Dana White rzucił bombę we wczesnych godzinach 27-28 stycznia wraz z ogłoszeniem nowego wydarzenia… które dla wielu już przewyższa kartę UFC 301 w Rio de Janeiro. I to jest to Robert Whittaker (25-7-0) i Khamzat Chimaev (13-0-0) spotkają się w czerwcu. Konkretnie, 22 czerwca następnego roku… w Arabii Saudyjskiej.
Dodała to Dana White Zwycięzca tej walki będzie miał szansę na walkę o pas wagi średniej z Du Plessisem (22-2-0). Inne walki na karcie to Siergiej Pawłowicz kontra Aleksander Wołkow, Kelvin Gastelum kontra Daniel Rodriguez, Volkan Oezdemir kontra Johnny Walker oraz Shara Magomedov kontra Ihor Potieria.

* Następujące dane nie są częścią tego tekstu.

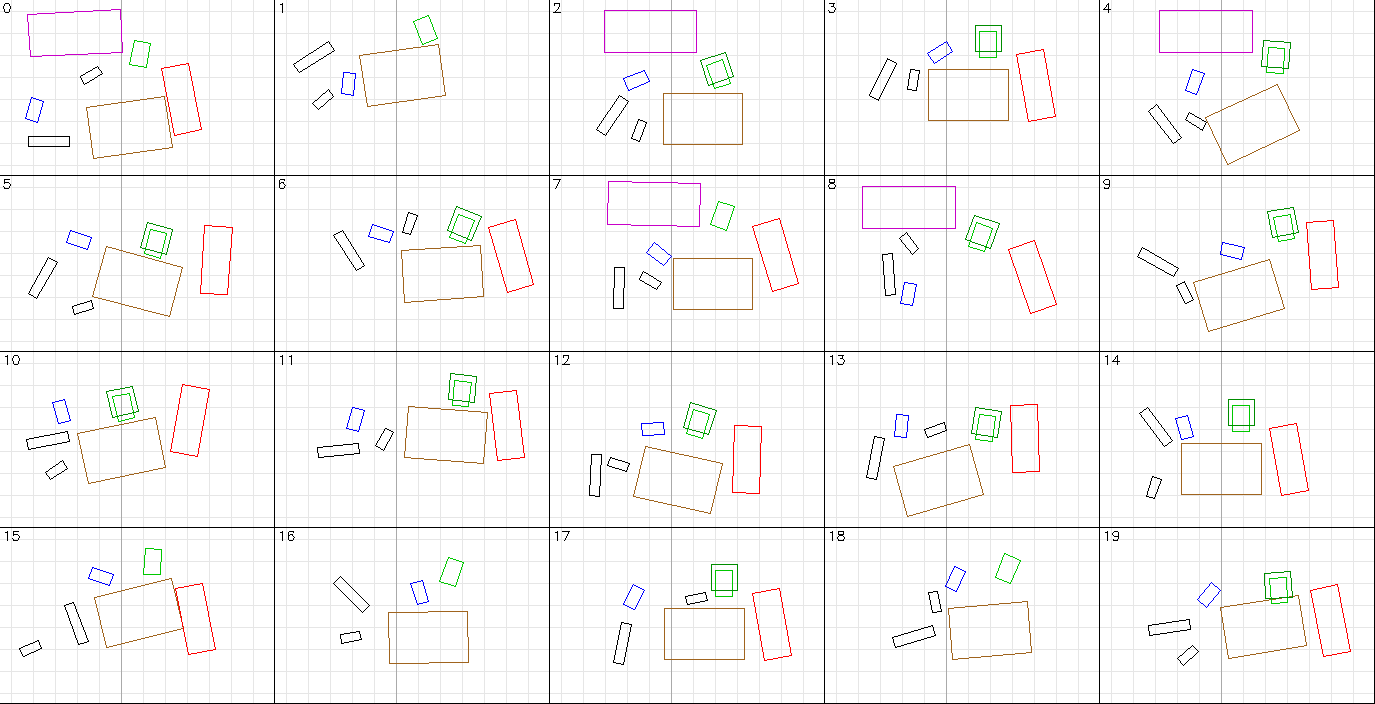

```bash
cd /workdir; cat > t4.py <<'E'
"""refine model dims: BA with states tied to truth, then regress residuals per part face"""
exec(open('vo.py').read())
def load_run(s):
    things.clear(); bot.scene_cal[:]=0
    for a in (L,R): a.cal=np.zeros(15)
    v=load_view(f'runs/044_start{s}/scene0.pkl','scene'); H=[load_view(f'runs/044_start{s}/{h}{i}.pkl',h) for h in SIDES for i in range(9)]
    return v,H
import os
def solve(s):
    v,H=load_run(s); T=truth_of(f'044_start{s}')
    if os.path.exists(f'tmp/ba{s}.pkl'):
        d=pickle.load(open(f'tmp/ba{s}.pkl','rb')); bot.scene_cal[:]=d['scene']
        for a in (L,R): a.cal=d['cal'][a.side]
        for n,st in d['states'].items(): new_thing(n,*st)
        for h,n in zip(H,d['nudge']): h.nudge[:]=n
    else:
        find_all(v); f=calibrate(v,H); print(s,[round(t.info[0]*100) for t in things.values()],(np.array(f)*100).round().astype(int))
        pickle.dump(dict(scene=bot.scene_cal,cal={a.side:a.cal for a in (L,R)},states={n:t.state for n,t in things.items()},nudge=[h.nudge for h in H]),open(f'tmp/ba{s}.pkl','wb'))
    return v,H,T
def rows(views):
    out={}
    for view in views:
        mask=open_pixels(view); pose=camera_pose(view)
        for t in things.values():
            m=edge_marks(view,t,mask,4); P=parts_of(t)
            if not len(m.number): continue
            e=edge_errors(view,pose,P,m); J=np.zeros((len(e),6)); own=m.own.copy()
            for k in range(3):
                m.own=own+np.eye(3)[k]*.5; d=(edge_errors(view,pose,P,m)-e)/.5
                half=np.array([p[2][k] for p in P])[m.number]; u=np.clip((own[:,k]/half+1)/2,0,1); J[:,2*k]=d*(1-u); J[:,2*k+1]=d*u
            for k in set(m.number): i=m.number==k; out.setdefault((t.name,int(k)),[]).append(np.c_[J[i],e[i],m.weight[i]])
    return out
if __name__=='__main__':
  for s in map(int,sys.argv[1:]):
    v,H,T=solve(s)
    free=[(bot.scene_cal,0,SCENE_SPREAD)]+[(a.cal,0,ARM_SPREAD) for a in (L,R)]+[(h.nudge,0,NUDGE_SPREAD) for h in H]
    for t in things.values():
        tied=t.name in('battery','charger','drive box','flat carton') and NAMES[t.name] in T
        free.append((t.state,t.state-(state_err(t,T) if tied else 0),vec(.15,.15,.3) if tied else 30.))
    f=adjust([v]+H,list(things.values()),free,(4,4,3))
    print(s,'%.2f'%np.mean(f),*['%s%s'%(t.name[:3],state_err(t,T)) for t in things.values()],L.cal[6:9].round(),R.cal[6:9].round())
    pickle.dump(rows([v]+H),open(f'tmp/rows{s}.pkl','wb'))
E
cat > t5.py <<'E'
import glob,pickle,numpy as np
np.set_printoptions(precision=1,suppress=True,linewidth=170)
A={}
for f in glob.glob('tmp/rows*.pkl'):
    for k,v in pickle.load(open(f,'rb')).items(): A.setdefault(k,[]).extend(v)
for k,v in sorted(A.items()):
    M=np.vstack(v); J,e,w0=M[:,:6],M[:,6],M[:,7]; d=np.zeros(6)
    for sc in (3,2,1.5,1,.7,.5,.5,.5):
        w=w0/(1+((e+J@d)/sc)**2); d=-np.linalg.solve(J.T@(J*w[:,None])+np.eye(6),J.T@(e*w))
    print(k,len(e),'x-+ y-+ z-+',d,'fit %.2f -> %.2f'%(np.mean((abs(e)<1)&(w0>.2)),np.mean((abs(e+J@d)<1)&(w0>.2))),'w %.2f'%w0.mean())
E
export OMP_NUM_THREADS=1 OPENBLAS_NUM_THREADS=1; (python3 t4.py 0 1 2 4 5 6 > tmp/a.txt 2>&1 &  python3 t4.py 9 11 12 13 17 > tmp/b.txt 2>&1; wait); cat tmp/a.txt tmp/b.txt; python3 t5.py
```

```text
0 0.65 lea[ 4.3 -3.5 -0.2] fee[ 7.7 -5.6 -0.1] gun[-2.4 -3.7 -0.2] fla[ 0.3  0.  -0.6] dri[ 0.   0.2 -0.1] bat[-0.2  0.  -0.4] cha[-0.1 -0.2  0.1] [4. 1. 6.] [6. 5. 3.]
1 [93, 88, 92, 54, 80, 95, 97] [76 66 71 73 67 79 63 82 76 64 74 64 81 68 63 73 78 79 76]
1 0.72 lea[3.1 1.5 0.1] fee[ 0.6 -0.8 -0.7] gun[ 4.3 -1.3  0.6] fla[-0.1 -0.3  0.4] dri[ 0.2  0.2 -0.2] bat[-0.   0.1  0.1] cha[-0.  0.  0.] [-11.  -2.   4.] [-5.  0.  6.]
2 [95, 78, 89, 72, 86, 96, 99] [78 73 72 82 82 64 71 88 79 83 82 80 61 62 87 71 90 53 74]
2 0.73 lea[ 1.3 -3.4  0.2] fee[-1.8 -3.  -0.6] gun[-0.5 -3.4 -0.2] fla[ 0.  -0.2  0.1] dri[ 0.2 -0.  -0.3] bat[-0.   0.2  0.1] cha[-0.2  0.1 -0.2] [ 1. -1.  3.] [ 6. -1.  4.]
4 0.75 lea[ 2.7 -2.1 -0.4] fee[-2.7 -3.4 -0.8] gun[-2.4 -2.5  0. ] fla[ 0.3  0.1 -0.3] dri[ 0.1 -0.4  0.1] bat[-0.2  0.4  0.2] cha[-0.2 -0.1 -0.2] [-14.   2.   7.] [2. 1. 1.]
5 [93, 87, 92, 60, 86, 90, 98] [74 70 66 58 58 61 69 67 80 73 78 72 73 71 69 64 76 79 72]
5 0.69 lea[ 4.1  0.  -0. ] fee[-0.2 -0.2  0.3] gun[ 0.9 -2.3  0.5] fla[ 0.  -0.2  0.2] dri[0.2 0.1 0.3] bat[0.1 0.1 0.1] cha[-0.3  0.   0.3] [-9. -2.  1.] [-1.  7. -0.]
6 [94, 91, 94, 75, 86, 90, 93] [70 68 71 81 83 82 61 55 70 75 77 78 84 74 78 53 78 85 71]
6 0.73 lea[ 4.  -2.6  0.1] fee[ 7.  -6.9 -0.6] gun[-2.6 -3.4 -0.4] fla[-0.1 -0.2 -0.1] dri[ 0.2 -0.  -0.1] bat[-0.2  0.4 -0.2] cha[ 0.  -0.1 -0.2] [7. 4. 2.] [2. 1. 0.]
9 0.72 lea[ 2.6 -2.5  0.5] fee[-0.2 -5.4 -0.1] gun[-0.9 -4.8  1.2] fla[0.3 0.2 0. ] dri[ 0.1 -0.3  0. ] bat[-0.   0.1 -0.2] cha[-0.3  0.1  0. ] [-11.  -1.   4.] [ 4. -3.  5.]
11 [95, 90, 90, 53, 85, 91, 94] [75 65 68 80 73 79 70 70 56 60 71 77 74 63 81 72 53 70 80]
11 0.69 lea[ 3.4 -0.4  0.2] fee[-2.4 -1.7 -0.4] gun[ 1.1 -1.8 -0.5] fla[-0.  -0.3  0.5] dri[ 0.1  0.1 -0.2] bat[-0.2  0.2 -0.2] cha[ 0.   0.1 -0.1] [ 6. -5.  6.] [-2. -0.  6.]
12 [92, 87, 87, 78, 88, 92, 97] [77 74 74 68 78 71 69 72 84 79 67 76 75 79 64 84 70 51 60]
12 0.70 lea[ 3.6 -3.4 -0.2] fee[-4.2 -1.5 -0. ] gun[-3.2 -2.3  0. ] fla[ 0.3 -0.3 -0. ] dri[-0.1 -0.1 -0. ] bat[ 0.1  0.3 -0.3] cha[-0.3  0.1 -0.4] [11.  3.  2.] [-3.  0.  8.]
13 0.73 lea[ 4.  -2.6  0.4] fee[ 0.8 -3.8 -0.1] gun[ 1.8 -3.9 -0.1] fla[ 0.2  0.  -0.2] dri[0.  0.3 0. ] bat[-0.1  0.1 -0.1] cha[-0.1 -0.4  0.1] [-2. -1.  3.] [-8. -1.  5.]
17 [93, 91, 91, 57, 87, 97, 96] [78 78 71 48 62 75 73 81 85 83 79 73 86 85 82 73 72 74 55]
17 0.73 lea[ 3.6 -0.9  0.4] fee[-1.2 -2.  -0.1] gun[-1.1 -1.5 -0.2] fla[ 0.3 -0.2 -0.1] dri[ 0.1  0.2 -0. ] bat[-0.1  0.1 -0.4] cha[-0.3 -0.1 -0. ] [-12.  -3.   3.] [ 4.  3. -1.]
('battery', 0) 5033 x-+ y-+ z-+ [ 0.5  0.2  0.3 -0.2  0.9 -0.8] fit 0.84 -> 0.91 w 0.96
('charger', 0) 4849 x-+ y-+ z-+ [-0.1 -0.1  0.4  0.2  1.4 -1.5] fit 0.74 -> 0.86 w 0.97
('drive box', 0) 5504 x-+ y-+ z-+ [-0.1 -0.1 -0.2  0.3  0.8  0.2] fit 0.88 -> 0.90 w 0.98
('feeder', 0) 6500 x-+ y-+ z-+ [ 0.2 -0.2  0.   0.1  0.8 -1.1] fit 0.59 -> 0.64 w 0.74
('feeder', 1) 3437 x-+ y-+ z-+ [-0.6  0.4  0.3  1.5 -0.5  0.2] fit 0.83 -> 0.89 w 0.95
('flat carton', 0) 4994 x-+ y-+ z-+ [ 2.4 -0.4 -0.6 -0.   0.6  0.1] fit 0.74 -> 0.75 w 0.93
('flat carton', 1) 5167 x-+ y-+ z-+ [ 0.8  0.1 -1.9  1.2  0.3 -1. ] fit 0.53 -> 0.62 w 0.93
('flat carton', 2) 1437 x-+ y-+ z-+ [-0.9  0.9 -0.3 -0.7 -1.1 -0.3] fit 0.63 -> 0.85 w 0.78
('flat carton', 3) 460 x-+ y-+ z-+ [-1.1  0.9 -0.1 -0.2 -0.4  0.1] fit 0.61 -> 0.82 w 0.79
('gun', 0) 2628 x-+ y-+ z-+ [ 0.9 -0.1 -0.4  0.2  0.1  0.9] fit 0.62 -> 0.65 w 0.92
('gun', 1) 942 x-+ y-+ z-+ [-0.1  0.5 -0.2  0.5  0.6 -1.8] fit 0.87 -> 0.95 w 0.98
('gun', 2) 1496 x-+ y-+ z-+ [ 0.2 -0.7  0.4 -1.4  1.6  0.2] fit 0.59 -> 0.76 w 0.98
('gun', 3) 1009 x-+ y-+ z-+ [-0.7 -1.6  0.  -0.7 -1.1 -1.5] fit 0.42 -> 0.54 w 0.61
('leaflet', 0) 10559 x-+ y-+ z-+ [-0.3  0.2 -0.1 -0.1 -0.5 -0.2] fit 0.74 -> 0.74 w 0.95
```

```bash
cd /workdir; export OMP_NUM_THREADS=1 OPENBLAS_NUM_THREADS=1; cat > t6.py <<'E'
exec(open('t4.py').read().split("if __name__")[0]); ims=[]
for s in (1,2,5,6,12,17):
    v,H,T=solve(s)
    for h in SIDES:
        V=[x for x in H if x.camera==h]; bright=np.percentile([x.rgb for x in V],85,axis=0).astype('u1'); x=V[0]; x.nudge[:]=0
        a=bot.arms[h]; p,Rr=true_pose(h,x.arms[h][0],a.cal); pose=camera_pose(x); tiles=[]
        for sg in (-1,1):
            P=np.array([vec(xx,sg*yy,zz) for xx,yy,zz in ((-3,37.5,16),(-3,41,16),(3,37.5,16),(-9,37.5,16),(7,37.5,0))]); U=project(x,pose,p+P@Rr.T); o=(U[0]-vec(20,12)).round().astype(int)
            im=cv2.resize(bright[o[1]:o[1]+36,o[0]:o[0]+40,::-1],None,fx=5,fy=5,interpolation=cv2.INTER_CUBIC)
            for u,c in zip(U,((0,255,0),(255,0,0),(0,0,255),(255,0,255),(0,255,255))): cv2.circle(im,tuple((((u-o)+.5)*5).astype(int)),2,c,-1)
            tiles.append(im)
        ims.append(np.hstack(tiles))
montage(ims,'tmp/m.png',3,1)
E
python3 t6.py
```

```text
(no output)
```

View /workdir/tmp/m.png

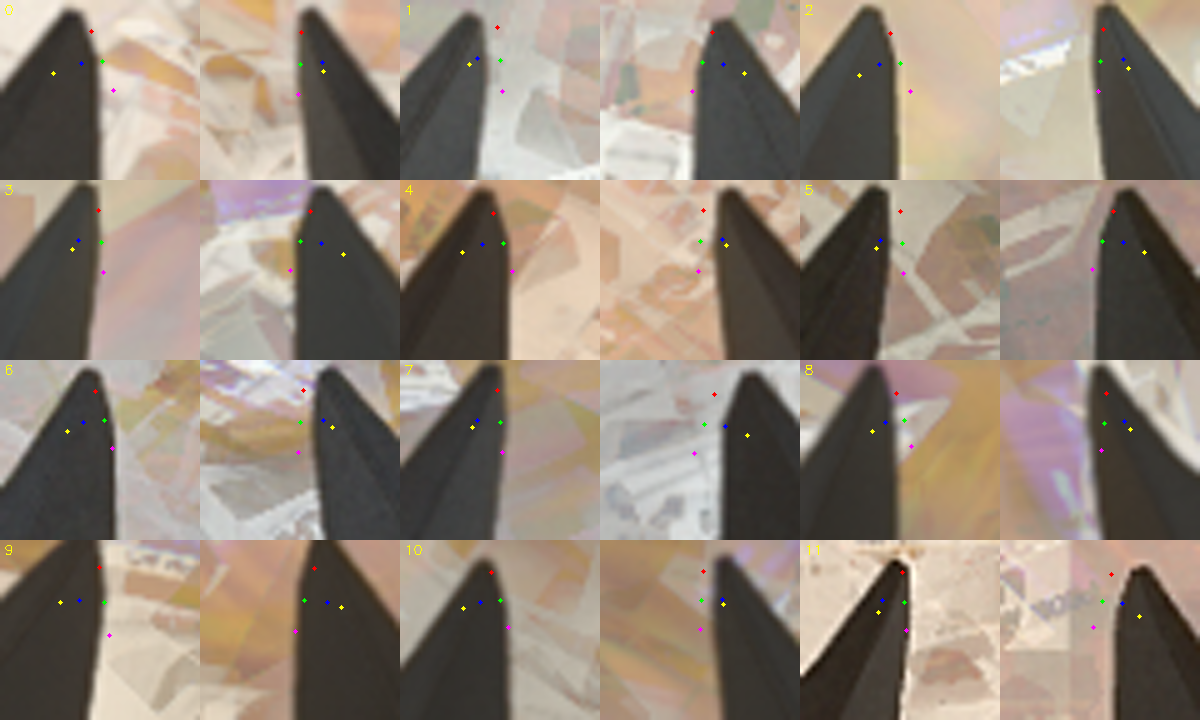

Ale bomba została podana i wszyscy chcieli zobaczyć Chimaeva. Wojownik urodzony w Czeczenii (który kiedyś walczył pod szwedzką banderą, a teraz robi to pod banderą Zjednoczonych Emiratów Arabskich) Jest jednym z najbardziej medialnych przedstawicieli firmy na portalach społecznościowych… choć prawdą jest, że w swojej kategorii zajmuje 11. miejsce i nie zdobyła jeszcze korony. Ale Jego bilans w UFC to 7-0-0 i pięć KO Oglądanie jego walki to spektakl.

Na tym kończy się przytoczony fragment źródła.